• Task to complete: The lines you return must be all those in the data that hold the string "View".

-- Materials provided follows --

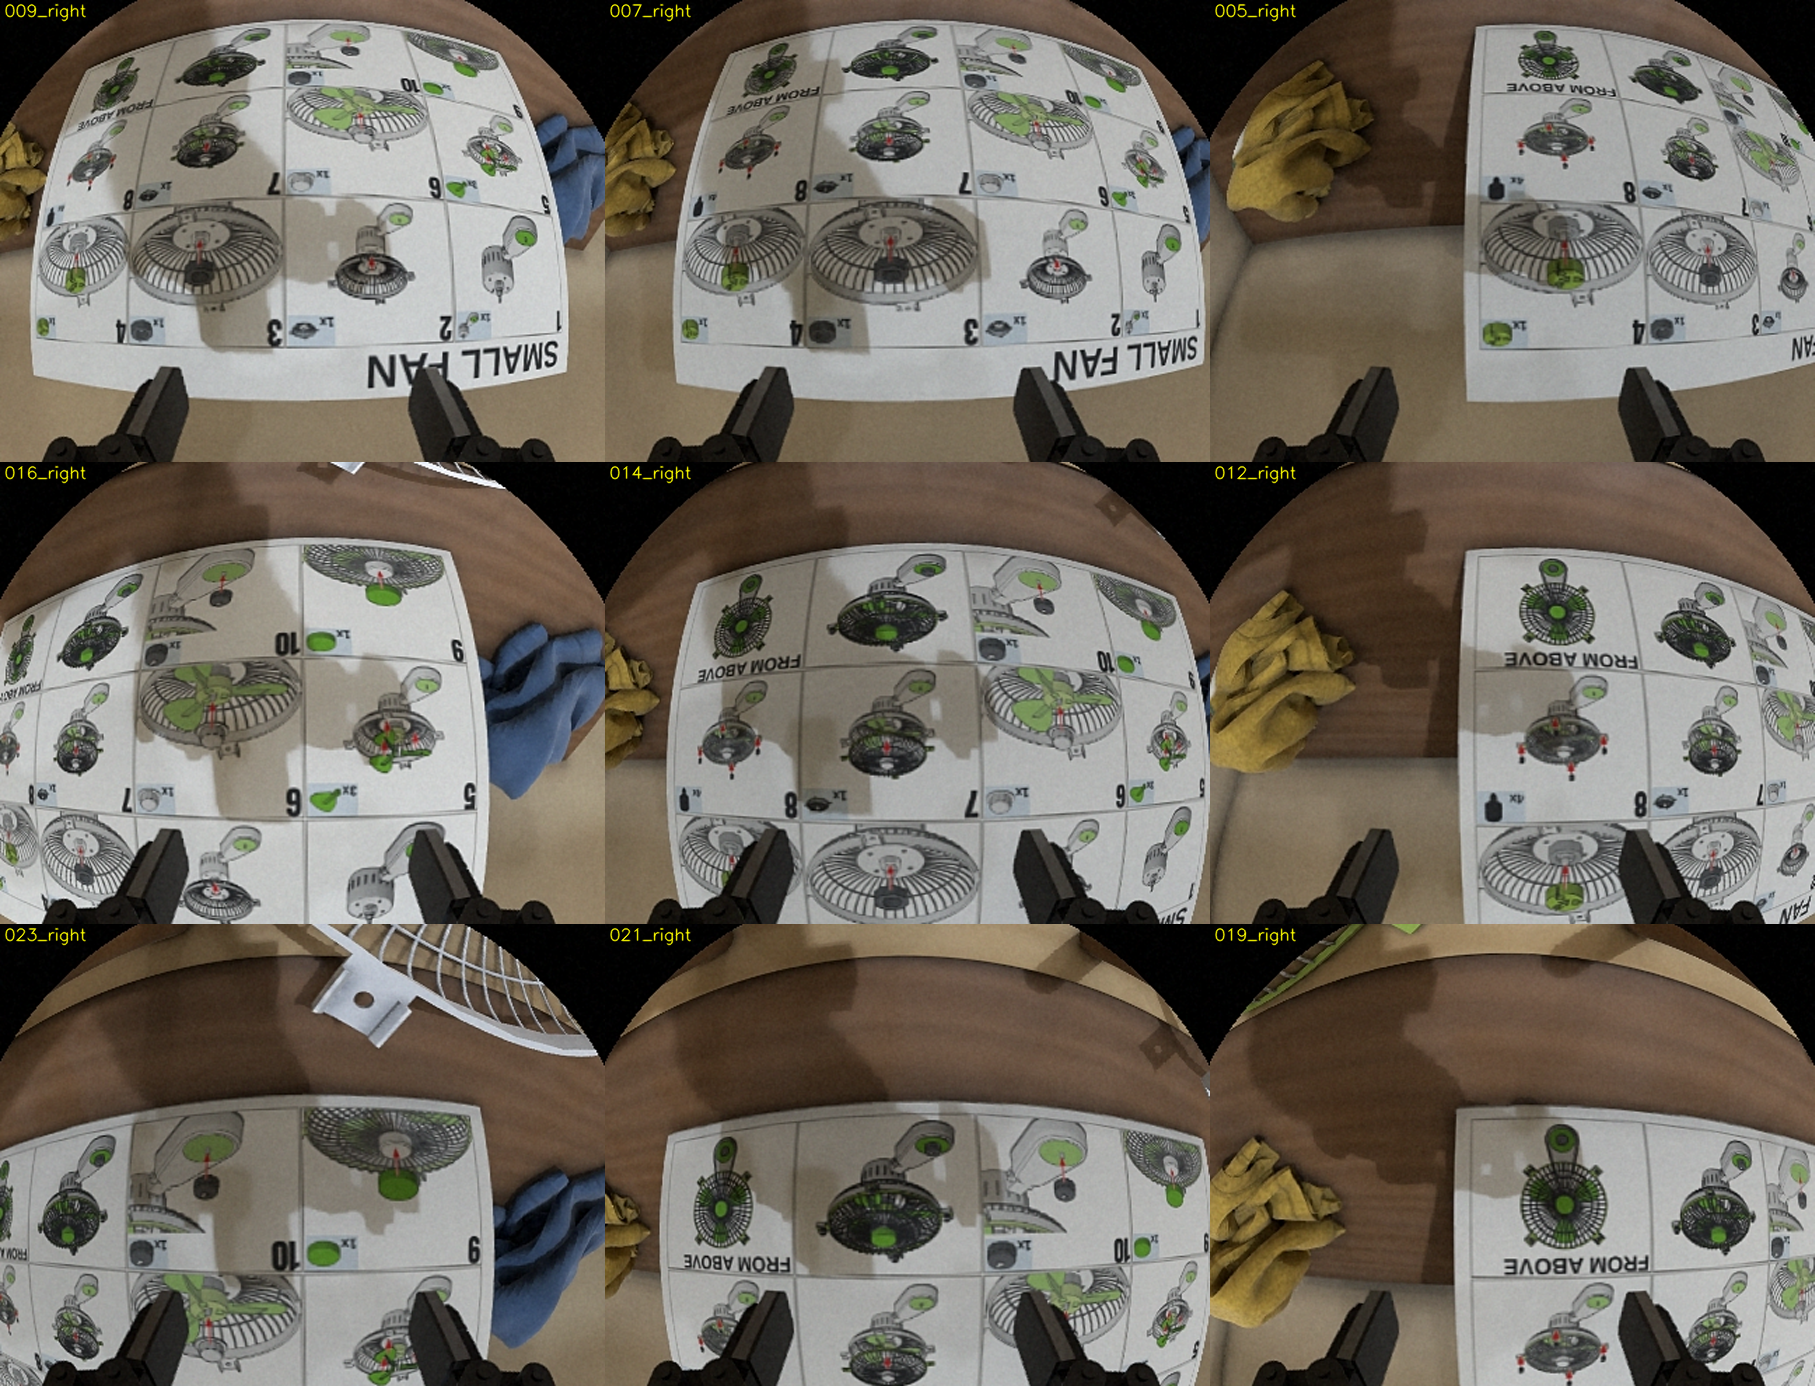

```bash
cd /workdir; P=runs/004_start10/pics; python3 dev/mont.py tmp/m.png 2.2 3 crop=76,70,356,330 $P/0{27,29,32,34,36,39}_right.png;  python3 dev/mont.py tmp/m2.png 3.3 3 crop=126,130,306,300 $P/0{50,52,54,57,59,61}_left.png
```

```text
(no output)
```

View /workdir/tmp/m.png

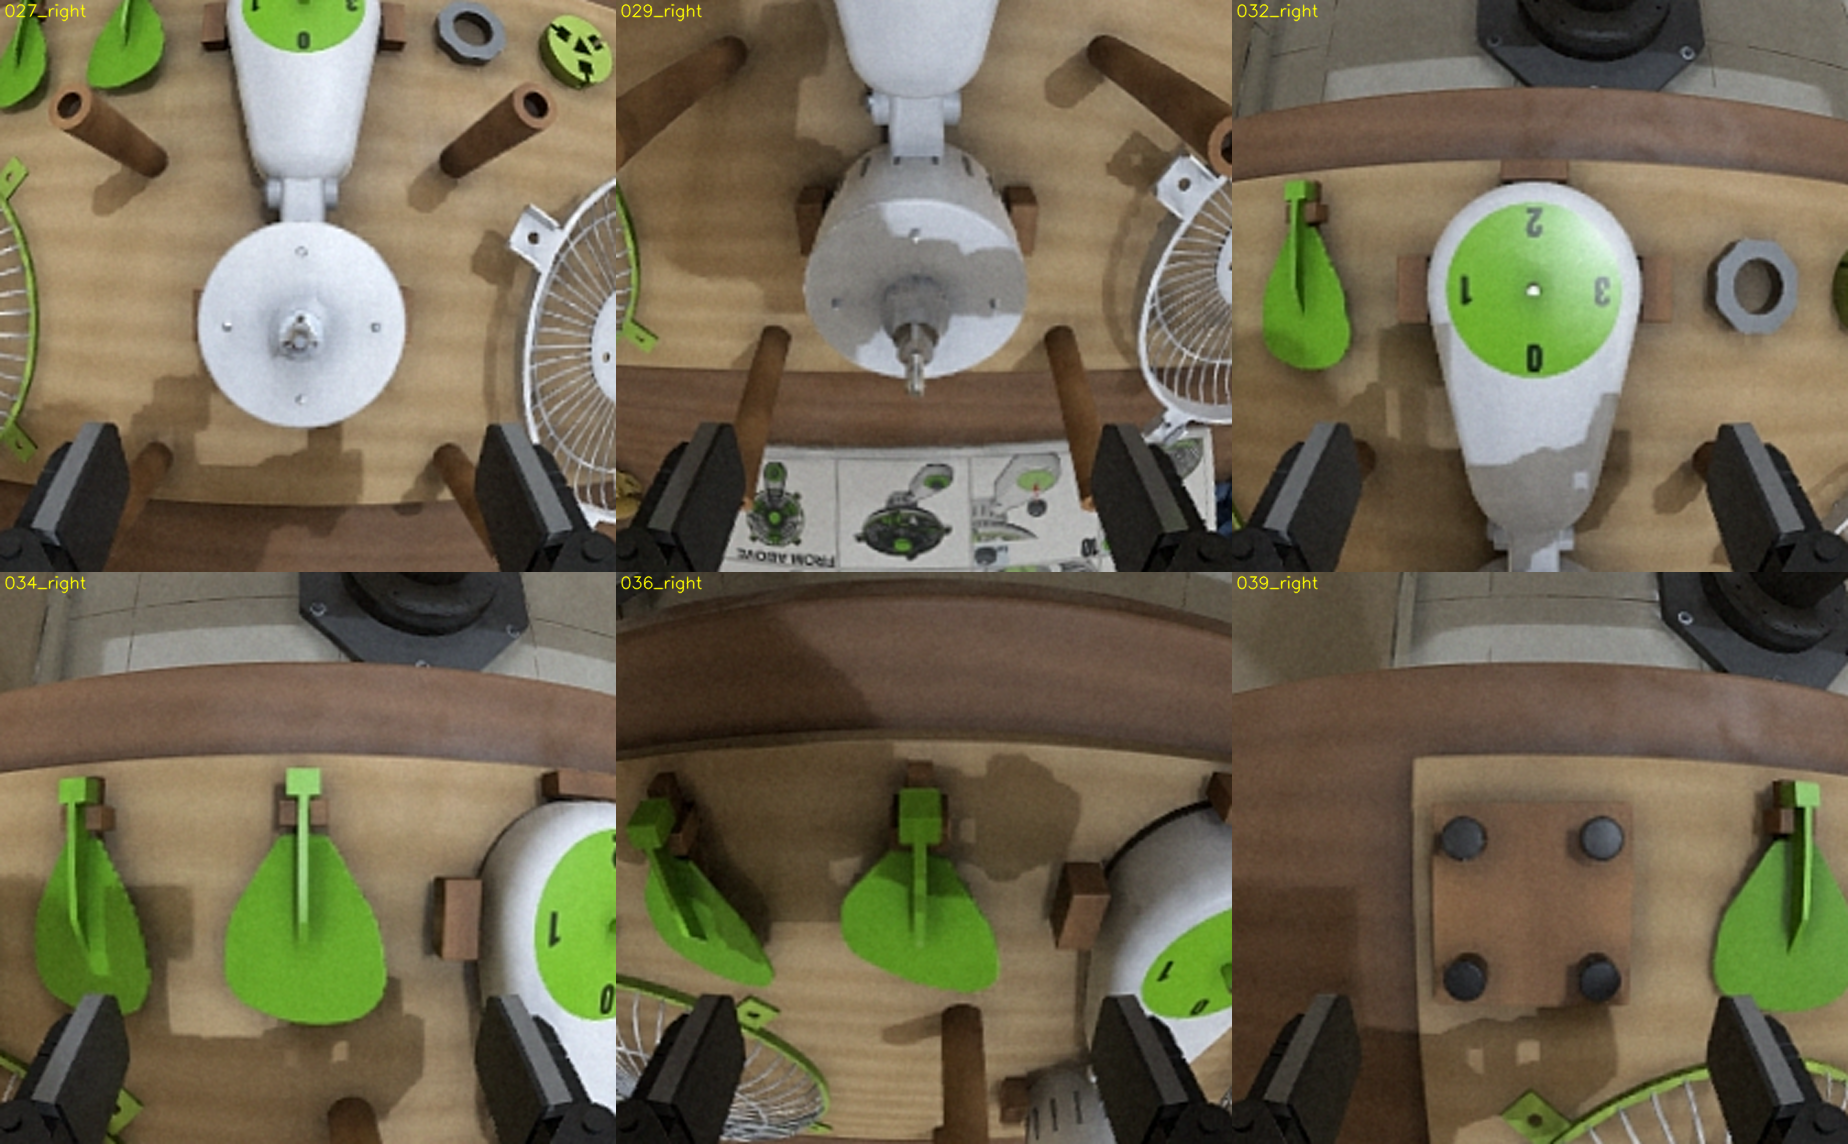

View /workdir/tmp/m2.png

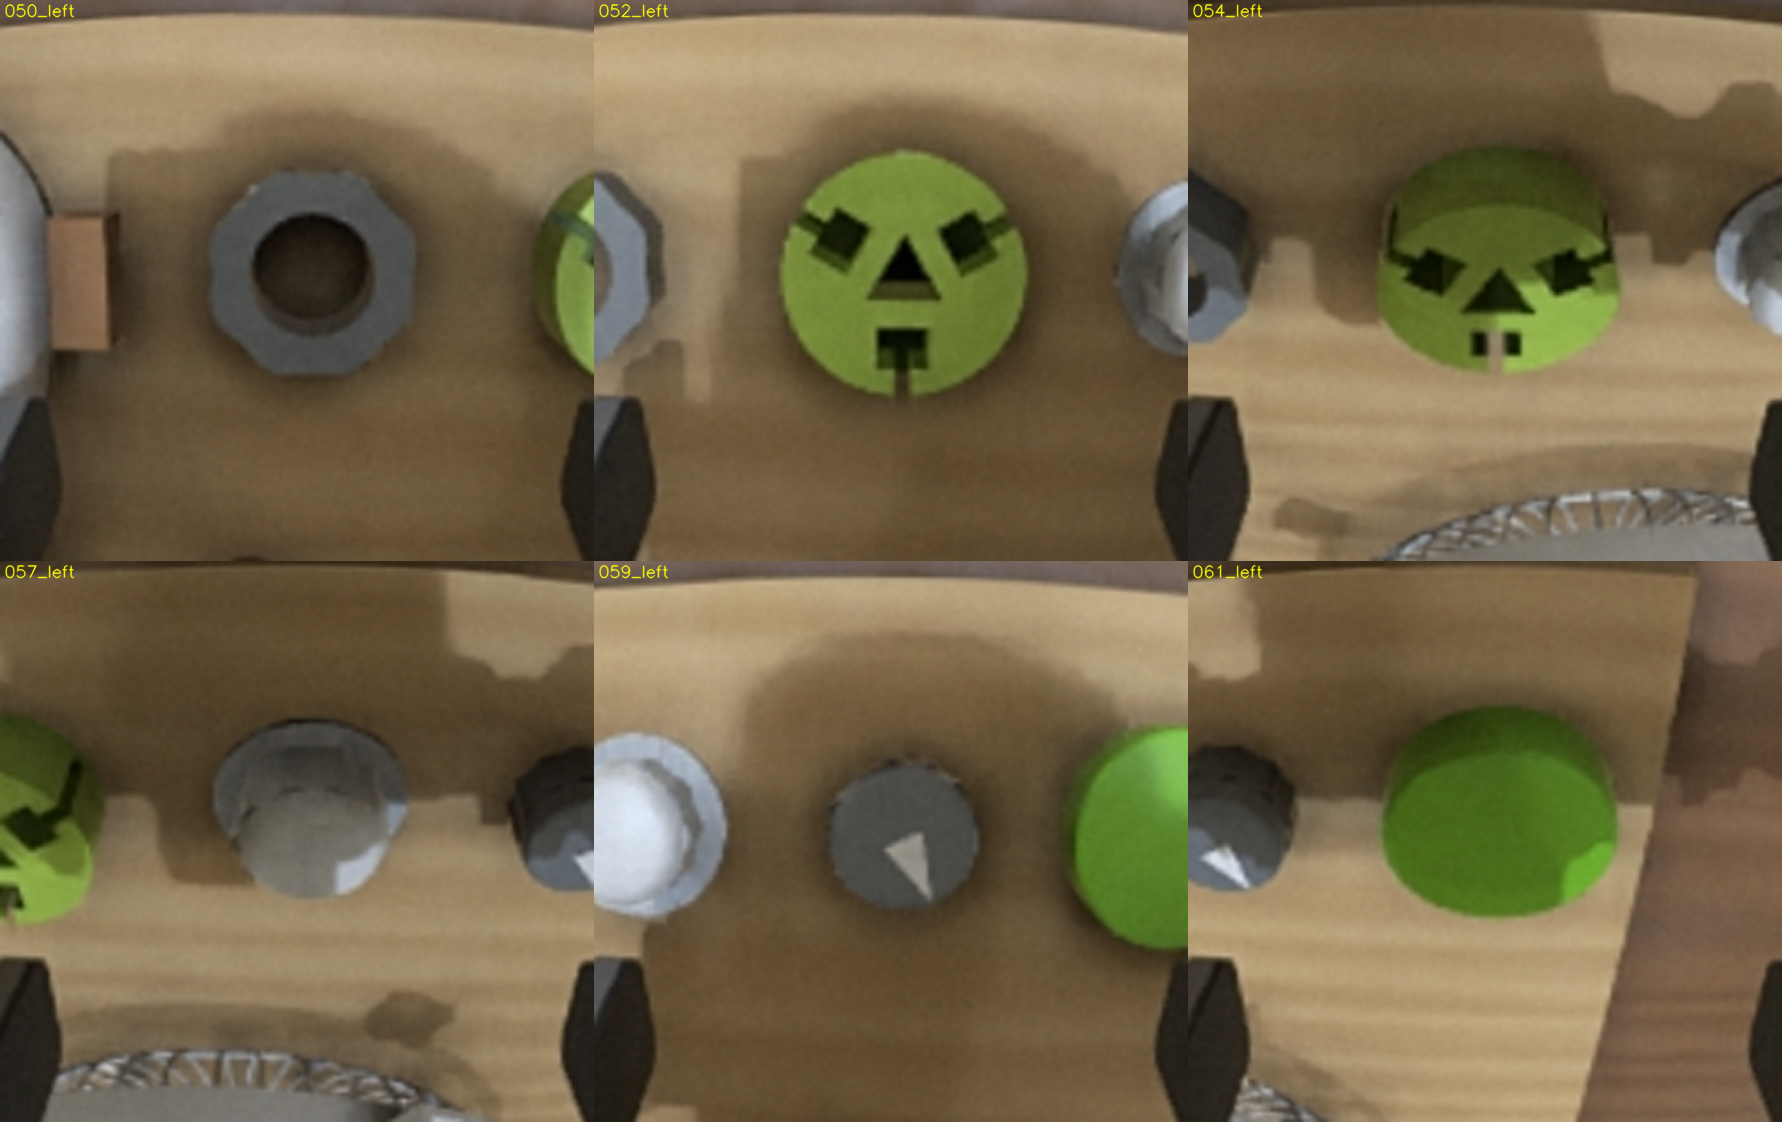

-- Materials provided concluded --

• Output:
View /workdir/tmp/m.png
View /workdir/tmp/m2.png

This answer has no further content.